High time for holographic cosmology

On the Origin of Time is an intellectually thrilling book and a worthy sequel to Stephen Hawking’s bestsellers. Thomas Hertog, who was a student and collaborator of Hawking, suggests that it may be viewed as the next book the famous scientist would have written if he were still alive. While addressing fundamental questions about the origin of the cosmos, Hertog sprinkles the text with anecdotes from his interactions with Hawking, easing up on the otherwise intense barrage of ideas and concepts. But despite its relaxed and popular style, the book will be most useful for physicists with a basic education in relativity and quantum theory.

Expanding universes

The book starts with an exhaustive journey through the history of cosmology. It reviews the ancient idea of an eternal mathematical universe, passes through the ages of Copernicus and Newton, and then enters the modern era of Einstein’s universe. Hertog thoroughly explores static and expanding universes, Hoyle’s steady-state cosmos, Hartle and Hawking’s no-boundary universe, Guth’s inflationary universe and Linde’s multiverse with eternal inflation. Everything culminates in the proposal for holographic quantum cosmology that the author developed together with the late Hawking.
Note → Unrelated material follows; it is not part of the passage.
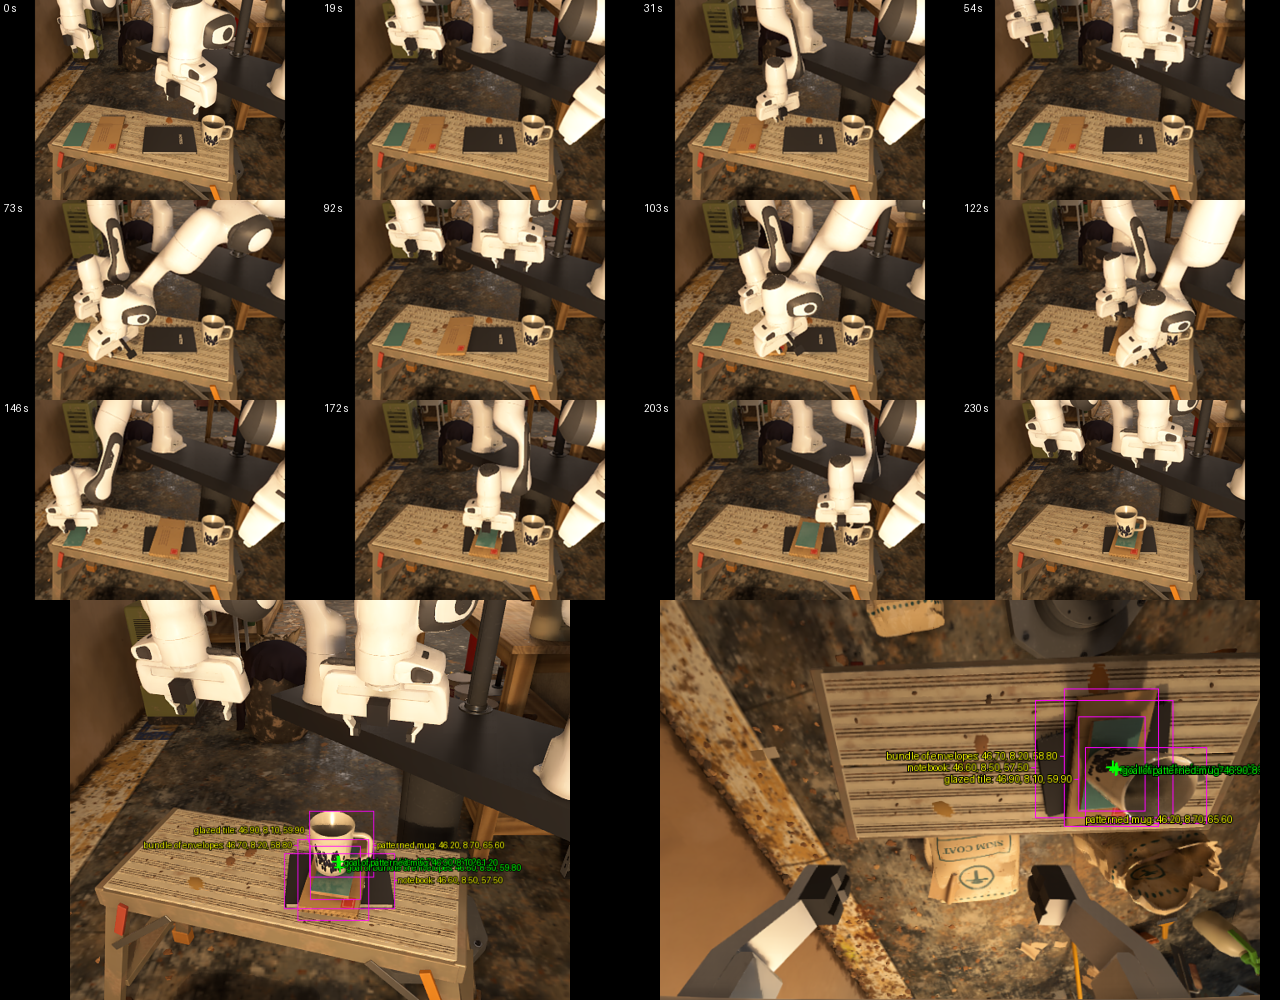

What makes the book especially interesting is its philosophical reflections on the historical evolution of various underlying scientific paradigms. For example, the old Greeks developed the Platonic view that the workings of the world should be governed by eternal mathematical laws. This laid the groundwork for the reductionistic worldview that many scientists – especially particle physicists – subscribe to today.

Hertog argues that this way of thinking is flawed, especially when confronted with a Big Bang followed by a burst of inflation. Given the supremely fine-tuned structure of our universe, as is necessitated by the existence of atoms, galaxies and ultimately us, how could the universe “know” back at the time of the Big Bang that this fine-tuned world would emerge after inflation and phase transitions?

The quest to scientifically understand this apparent intelligent design has led to physical scenarios such as eternal inflation, which produces an infinite collection of pocket universes with their own laws. These ideas blend the anthropic principle – that only a life-friendly universe can be observed – into the narrative of a multiverse.

However, for anthropic reasoning to make sense, one needs to specify what a typical observer would be, observes Hertog, because otherwise the statement is circular. Instead, he argues that one should interpret the history of the universe as an evolutionary process. Not only would physical objects continuously evolve, but also the laws that govern them, thereby building up an enormous chain of frozen accidents analogous to the evolutionary tree of biological species on Earth.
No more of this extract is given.